By Daniel Okafor · Business Editor

3 min read

SpaceX voting control revives dual-class share debate
Photo: Fortune

SpaceX’s use of supervoting stock has put a long-running corporate governance fight back in focus. In a Fortune commentary, Yale School of Management’s Jeffrey Sonnenfeld and Steven Tian said the company’s recent IPO and Elon Musk’s voting power have renewed debate over whether dual-class shares protect builders or weaken shareholders.

The commentary said SpaceX uses a dual-class share system and cited the Wall Street Journal for the figure that Musk holds nearly 85% control. Sonnenfeld, a Yale leadership professor, and Tian, director of research at Yale’s Chief Executive Leadership Institute, argued that the structure should be judged by company performance and leadership quality rather than rejected under a broad rule.

Dual-class stock gives some shares greater voting power than others, allowing founders or controlling holders to retain command even when they own a smaller economic stake. The structure has been used at companies associated with Michael Dell, Warren Buffett, and Alphabet founders Sergey Brin and Larry Page, according to the Fortune commentary.

Criticism of one-size-fits-all rules

Sonnenfeld and Tian said many governance academics and proxy advisers favor the principle of “one share, one vote.” They named Glass Lewis and ISS as firms whose governance checklists, in their view, can treat dual-class shares too mechanically.

The authors challenged a common criticism that supervoting stock creates a gap between voting control and financial exposure as founders sell down part of their holdings. They argued that controlling shareholders can remain highly aligned with other investors even below majority economic ownership because their reputation, wealth and legacy often remain tied to the company.

They also said forced expiration dates for dual-class structures, often discussed in seven-, 10- or 15-year terms, can remove effective leaders too early. As an example, they pointed to Berkshire Hathaway and argued that a rigid 10-year sunset would have cut short Warren Buffett’s long tenure.

The commentary said dual-class structures are not suitable for every company. Sonnenfeld and Tian described performance among such companies as uneven, with strong wealth creators on one side and severe failures on the other.

What the authors see as warning signs

The authors said successful cases often involve engaged controllers with strong records, careful capital allocation, long investment horizons, credible succession planning and industries that require heavy spending over many years. They cited Alphabet’s support for projects such as DeepMind and Waymo as an example of founders using voting control to resist pressure for near-term margin gains.

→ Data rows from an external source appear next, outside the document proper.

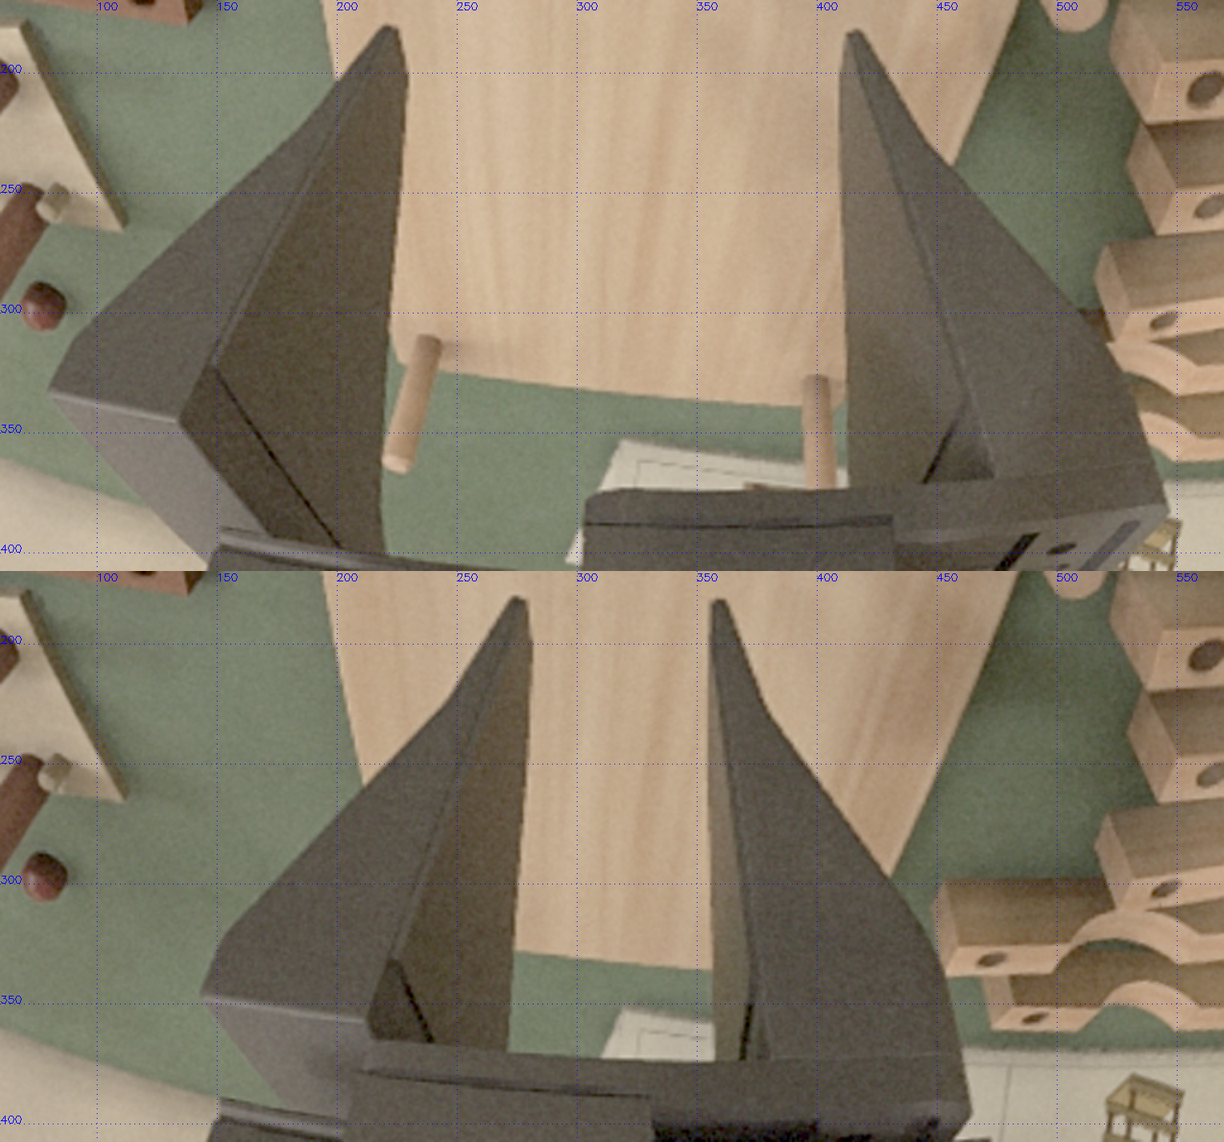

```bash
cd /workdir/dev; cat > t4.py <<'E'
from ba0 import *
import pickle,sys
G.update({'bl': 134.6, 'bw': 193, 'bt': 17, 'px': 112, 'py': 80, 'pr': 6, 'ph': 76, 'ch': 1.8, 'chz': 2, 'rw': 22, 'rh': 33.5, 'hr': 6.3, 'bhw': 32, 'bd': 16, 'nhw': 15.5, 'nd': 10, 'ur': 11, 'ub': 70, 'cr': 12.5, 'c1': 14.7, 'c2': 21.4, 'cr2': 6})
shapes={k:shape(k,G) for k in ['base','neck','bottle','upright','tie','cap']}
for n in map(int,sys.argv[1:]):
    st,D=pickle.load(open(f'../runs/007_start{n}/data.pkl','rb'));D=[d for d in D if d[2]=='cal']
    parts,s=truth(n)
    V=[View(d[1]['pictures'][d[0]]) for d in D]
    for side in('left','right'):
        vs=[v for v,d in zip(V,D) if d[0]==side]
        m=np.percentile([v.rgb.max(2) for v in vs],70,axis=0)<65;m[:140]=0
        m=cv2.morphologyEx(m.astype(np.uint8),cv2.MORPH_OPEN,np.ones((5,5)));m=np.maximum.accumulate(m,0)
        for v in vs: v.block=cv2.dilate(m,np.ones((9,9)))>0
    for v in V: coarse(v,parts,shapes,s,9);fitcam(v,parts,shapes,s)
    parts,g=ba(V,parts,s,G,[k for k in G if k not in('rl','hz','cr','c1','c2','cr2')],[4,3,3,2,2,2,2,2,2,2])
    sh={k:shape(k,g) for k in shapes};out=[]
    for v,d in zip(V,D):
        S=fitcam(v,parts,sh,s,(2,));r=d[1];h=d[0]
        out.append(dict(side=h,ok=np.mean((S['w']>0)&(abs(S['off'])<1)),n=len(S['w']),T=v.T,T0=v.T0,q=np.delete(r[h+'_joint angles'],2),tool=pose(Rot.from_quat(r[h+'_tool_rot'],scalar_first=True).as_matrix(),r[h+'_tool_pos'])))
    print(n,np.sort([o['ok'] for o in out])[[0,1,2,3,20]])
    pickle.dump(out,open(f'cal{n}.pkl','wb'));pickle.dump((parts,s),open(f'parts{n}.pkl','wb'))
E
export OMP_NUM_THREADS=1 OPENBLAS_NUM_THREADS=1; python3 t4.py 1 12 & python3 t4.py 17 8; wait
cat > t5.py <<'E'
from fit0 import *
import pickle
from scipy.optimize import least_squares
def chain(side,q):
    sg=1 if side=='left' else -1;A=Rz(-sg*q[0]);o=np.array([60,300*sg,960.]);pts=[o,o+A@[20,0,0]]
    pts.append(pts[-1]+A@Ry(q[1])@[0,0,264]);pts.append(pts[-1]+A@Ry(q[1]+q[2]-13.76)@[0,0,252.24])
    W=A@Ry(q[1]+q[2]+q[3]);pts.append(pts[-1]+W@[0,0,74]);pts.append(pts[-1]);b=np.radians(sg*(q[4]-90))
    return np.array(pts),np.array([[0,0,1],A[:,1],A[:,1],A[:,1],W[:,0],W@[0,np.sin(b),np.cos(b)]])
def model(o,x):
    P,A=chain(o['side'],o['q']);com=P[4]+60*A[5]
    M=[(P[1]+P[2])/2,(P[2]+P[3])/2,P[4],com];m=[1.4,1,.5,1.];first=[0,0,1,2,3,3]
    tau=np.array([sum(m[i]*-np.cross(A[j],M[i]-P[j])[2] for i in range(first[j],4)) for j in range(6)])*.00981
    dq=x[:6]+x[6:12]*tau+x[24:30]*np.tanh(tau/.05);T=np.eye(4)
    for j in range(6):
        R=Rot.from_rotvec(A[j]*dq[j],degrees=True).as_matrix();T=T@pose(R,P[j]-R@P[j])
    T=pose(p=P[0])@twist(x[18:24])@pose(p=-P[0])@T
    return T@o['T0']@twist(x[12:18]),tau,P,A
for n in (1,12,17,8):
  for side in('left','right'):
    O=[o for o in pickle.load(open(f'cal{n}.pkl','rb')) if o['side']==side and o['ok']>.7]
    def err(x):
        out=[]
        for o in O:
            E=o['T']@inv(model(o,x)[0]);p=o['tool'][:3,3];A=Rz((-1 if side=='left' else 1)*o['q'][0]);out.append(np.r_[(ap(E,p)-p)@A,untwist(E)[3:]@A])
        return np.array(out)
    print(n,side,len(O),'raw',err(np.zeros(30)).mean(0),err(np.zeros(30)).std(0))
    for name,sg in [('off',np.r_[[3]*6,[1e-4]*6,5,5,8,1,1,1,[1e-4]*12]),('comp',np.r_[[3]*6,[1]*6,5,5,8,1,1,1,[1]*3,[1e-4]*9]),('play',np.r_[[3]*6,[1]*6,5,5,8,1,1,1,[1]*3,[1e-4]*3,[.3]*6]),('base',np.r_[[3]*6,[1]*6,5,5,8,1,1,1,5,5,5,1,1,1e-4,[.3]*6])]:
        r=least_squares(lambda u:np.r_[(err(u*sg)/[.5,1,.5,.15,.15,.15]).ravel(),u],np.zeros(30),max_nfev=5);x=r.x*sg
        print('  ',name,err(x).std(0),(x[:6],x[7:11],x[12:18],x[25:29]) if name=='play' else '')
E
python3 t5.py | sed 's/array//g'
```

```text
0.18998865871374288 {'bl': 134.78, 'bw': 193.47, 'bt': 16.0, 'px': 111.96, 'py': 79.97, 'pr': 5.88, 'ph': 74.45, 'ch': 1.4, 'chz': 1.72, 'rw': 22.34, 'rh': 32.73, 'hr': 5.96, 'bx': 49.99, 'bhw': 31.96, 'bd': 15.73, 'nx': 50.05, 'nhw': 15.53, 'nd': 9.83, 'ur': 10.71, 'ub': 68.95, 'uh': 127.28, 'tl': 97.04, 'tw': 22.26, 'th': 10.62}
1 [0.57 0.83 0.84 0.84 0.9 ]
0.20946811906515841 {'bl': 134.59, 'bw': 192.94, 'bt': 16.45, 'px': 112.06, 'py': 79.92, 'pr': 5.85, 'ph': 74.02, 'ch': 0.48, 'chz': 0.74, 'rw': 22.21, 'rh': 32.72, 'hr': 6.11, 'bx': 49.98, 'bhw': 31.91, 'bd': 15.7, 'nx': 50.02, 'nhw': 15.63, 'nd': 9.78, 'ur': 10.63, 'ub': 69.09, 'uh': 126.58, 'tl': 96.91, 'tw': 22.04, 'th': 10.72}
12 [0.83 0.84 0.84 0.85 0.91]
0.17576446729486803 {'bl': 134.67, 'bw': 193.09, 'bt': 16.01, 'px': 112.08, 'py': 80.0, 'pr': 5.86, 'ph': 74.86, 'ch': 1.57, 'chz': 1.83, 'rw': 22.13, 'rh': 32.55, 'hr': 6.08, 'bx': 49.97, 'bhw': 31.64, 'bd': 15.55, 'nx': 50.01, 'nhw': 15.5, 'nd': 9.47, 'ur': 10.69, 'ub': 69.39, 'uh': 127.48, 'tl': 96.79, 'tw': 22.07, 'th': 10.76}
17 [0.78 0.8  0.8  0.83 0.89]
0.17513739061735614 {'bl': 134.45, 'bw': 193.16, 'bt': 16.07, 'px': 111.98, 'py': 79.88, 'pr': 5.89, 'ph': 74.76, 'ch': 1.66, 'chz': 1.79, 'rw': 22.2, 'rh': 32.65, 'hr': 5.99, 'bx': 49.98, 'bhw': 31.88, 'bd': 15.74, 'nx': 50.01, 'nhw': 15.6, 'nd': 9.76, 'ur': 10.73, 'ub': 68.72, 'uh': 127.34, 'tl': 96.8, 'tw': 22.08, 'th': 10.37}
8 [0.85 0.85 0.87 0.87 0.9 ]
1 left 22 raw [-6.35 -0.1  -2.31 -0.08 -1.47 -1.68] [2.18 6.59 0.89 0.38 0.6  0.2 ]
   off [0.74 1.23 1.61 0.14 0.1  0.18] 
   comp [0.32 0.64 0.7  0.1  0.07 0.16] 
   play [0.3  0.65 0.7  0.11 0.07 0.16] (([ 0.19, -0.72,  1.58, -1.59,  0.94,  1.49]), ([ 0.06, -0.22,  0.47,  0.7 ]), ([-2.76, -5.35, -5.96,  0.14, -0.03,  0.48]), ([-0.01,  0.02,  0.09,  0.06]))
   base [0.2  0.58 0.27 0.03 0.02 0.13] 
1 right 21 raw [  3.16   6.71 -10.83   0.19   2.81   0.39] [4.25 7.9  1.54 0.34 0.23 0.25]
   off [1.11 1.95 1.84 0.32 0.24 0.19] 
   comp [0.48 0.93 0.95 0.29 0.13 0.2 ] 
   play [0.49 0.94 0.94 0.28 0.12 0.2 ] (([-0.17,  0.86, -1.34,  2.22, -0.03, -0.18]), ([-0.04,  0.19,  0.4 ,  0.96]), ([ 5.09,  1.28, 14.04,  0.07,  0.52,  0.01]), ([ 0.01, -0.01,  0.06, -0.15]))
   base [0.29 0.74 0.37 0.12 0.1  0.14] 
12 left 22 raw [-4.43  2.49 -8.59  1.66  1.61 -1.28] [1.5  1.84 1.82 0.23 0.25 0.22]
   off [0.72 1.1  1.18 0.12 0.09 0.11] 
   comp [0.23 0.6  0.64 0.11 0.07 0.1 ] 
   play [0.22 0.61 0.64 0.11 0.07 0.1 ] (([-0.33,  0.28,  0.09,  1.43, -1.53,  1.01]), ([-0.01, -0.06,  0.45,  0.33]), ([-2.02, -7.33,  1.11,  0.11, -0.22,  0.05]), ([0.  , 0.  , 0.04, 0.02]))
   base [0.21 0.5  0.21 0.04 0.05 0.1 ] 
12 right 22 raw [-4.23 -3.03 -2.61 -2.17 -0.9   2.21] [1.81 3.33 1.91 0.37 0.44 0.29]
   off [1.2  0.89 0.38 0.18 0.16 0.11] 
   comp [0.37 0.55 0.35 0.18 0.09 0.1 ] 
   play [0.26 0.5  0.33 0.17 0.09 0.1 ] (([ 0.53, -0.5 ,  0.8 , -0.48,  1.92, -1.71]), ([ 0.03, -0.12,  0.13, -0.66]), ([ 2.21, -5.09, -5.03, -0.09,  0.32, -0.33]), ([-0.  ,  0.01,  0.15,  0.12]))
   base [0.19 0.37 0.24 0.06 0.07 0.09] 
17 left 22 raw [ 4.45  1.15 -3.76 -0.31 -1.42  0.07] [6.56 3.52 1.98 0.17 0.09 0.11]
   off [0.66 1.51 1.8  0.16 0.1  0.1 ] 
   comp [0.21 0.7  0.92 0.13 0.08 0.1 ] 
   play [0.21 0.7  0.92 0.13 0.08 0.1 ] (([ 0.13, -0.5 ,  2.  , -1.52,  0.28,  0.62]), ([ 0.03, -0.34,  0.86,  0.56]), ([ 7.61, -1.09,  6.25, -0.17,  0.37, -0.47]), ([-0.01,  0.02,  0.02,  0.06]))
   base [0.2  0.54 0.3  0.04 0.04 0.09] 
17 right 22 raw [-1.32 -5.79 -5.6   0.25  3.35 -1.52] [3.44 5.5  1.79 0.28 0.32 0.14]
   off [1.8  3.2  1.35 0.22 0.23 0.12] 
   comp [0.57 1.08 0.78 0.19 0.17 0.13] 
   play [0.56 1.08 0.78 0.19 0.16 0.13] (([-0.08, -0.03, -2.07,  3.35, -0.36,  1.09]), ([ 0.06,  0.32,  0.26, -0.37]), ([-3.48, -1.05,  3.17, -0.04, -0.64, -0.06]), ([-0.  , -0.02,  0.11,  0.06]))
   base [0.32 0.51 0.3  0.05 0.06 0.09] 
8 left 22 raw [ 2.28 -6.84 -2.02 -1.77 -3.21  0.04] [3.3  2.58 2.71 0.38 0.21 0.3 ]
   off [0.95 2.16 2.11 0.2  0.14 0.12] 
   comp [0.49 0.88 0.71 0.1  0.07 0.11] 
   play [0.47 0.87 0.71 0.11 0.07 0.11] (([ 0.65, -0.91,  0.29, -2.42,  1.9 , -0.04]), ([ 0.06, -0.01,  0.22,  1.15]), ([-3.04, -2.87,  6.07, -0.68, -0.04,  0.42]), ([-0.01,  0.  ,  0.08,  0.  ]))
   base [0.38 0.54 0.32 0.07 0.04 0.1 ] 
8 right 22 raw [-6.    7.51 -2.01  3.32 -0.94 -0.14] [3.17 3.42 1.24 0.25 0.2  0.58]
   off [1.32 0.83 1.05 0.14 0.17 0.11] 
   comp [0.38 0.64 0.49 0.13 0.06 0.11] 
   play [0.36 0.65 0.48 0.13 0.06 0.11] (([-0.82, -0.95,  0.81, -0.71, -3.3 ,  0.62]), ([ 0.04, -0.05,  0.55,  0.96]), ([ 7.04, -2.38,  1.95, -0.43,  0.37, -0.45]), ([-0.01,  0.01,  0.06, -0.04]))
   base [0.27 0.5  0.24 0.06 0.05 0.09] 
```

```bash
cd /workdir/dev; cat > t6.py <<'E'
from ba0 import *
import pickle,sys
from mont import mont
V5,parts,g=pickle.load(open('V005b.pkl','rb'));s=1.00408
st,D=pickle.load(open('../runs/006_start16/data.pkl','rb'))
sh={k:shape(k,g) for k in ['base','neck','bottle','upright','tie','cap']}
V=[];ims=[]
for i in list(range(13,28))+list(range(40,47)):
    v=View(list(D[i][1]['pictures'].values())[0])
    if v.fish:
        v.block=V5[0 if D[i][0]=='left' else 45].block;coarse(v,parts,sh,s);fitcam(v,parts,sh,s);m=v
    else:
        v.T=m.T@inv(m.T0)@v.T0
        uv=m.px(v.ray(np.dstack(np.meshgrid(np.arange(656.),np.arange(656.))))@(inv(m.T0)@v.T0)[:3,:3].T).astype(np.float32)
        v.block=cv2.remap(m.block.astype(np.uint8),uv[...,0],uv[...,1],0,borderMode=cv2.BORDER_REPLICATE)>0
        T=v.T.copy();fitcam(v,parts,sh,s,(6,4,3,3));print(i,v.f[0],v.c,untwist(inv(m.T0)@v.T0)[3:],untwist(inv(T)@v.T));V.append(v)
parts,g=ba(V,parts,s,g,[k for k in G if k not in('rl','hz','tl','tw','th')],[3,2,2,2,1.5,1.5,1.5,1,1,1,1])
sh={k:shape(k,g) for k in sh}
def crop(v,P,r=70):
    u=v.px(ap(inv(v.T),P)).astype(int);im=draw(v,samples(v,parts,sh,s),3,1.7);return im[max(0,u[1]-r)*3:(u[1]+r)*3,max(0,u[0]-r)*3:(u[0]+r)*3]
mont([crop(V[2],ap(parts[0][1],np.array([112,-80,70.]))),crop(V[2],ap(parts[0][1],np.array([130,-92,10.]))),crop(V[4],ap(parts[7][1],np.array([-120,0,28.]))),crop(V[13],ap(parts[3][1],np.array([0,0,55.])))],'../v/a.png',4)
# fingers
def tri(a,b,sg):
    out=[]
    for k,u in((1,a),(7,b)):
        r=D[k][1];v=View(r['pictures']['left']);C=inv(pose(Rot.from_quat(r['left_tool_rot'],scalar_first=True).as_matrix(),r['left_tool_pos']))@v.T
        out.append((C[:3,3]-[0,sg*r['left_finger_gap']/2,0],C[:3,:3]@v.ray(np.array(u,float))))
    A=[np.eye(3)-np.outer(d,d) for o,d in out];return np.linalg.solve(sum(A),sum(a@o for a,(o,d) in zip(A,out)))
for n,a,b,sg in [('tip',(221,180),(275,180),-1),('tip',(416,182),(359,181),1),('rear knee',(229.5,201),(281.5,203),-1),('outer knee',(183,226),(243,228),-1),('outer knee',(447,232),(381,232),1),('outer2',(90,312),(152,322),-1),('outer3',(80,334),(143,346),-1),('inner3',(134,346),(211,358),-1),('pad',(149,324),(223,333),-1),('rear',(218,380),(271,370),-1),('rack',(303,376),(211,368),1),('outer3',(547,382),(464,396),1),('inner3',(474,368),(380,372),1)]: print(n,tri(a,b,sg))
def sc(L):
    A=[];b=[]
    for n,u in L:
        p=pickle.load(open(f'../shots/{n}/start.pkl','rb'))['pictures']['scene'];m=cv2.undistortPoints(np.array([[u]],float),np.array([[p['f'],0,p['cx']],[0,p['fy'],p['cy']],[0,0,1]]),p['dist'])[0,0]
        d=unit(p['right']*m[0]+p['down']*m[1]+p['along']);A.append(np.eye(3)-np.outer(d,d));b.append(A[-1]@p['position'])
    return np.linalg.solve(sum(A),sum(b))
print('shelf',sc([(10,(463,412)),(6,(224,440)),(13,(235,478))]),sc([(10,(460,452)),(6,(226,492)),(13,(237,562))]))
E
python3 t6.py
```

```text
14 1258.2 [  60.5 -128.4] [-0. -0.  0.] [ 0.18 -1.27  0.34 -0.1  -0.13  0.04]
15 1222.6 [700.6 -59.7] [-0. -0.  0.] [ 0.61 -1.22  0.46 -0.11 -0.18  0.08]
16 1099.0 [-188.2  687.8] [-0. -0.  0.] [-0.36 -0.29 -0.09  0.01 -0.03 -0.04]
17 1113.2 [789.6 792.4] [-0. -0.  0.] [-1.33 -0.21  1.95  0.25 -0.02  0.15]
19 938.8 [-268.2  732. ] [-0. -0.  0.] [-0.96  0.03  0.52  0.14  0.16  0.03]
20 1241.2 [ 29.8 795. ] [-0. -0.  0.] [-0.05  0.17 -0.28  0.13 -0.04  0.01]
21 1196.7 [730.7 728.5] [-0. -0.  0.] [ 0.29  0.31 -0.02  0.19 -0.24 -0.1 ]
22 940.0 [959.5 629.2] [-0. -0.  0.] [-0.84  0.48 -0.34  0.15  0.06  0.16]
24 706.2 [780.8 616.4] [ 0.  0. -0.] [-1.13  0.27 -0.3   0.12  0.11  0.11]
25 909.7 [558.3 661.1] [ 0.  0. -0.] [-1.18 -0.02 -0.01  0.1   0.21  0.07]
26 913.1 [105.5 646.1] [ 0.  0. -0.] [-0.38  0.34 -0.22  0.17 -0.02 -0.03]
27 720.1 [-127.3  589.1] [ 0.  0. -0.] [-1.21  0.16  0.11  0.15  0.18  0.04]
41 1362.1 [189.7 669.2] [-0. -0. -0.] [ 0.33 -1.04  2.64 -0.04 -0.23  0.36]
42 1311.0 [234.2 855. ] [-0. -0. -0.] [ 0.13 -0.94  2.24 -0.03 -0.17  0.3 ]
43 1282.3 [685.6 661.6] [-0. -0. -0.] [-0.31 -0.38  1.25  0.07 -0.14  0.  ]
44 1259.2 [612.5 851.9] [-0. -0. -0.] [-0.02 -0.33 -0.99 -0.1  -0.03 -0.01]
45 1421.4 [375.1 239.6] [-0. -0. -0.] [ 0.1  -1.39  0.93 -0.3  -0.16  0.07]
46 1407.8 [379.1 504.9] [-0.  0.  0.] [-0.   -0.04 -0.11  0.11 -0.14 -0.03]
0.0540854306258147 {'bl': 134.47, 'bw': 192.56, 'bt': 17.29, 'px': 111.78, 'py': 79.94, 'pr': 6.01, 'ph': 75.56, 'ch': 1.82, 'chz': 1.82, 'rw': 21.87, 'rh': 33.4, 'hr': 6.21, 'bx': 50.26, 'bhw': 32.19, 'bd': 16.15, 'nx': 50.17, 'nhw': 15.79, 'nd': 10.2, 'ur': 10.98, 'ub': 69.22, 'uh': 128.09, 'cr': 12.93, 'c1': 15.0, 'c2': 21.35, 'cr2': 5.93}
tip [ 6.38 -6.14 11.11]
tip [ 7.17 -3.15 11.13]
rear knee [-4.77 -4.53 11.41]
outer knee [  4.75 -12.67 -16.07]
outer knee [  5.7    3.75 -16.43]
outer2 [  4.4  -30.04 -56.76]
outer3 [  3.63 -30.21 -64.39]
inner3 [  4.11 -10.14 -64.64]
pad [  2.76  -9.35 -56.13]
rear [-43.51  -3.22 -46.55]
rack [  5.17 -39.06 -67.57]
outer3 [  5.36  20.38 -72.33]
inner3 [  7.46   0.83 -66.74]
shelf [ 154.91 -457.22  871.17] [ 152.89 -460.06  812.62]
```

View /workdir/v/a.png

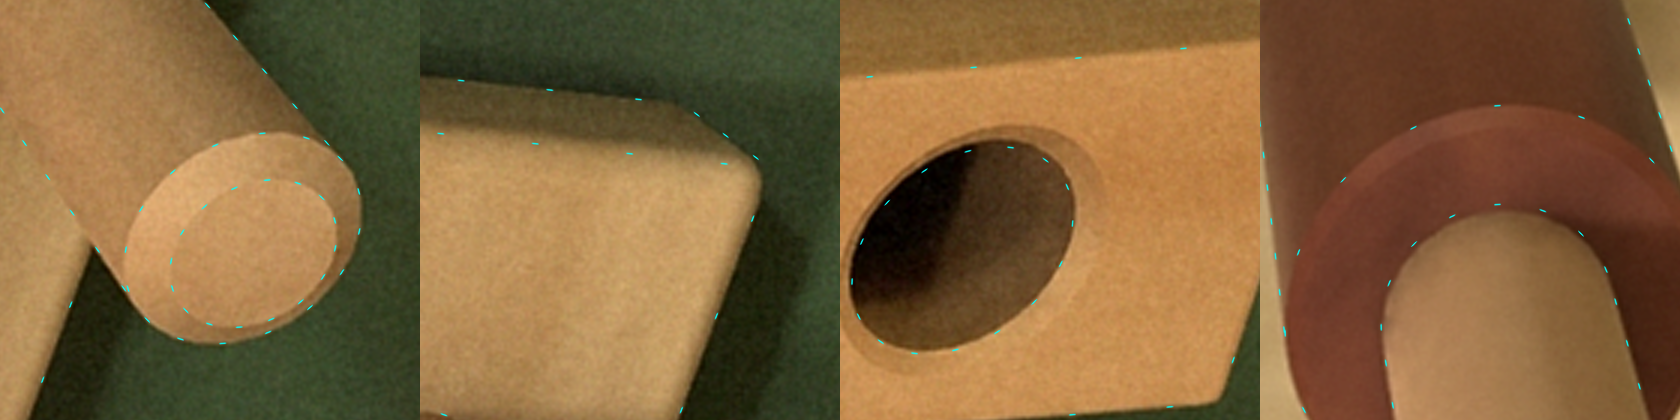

They also identified risks. The commentary cited Sumner Redstone’s later years at Paramount and Viacom as a warning about aging controllers who resist giving up power. It pointed to Conrad Black at Hollinger International as an example of alleged misuse of corporate assets, and to the Gucci family’s conflicts as an example of family control breaking down.

Sonnenfeld and Tian argued that corporate failures cannot be blamed mainly on dual-class shares, noting that collapses such as Enron, WorldCom, Lehman Brothers, Silicon Valley Bank, First Republic, FTX and Theranos occurred under single-class or private structures, according to their commentary.

The authors concluded that boards and investors should evaluate leadership, industry needs and track records case by case. Their argument places SpaceX’s governance in a wider debate over whether founder control is a shareholder risk or, in some companies, a tool for long-term investment.

This story draws on original reporting from Fortune.